When Americans have an unreliable income source, saving money can prove challenging and the necessity to fall back on new and existing lines of credit can be the only immediate way to sustain a living while the economy picks itself up.

Photo: ılker turhan

Share This Article

  • John

    That gal in the “average American” shot is kinda hot.

    • Mrs. John

      you’re an idiot

      • St. John

        You are both idiots.

        • Lil john

          We are all idiots

  • James Kinson

    This is an article every American should read. This is an eye opener! I have shared this report on every social site I can think of. Thanks for putting it together!

  • http://www.householdbudgetcoach.com/ Michael Taylor

    I agree James. It was an eye opener for me too. As a Financial Coach it helps me to see how important my role is in improving lives in America.

    • Aeneas

      Just what we need…more financial advice. Just like we need more poetry and marketing majors. Oh…a few more actresses and musicians should help our economy. We need to add value to raw materials…..tradespeople, engineers, etc…

      • overthecoastline

        Nobody knows how to make anything anymore. We’re all paper-pushers and servants.

  • fiscally responsible

    We need to stop thinking in monthly budgets where buying another car just adds a few hundred dollars on the expense side. We should rather think in total cost and lifetime money needs, This way saving would go up real fast as we are running into dark times where nobody is able to retire anymore as they have never really saved up for it.

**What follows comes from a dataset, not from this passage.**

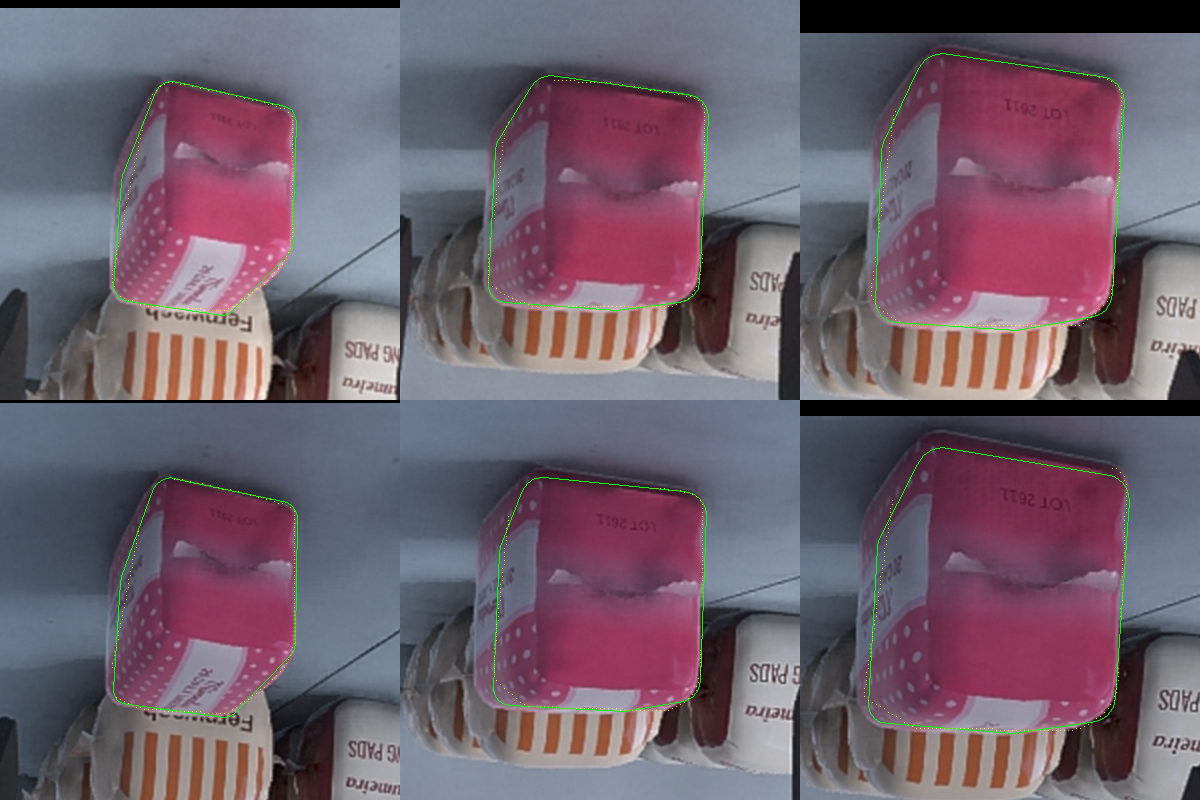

Anyone who buys furniture or electronics on credit really has set himself up for private bankruptcy over time.

  • Tom from NC

    If you think this article tells the “whole story”, try adding the per capita federal debt (using $18 Trillion and 319 Million Citizens from the us debt clock) gives us a simple $56,426 per person – or $153,000 per actual TAXPAYER – so for a family of four add another $225,000 or so (which equals the articles’ “estimated debt” for Mary) to this and you realize that “Mary” had better get her act in gear on a personal and governmental level or there will not be such a great future ahead.

  • Larry

    You are all right.You are idiots.

  • Riooso

    There is also another very important thing to consider and that is the amount of taxes that the “average” American pays. Taxes make it very difficult to save money. Taxes amount to almost 50% of almost everyone’s income when one defines taxes as any and all monies that is taken from an individual and payed to the state or federal government.

  • eanmdphd

    I appreciate that many have little disposable income. I also note that the credit card debt is often multiple years more than the disposable income…. And people keep on spending. They cannot possibly get out of debt

  • Rick Schweikert

    Reports claim that most new jobs are going to immigrants. Just wait until we get millions of more immigrants flooding our country. It will only get worse.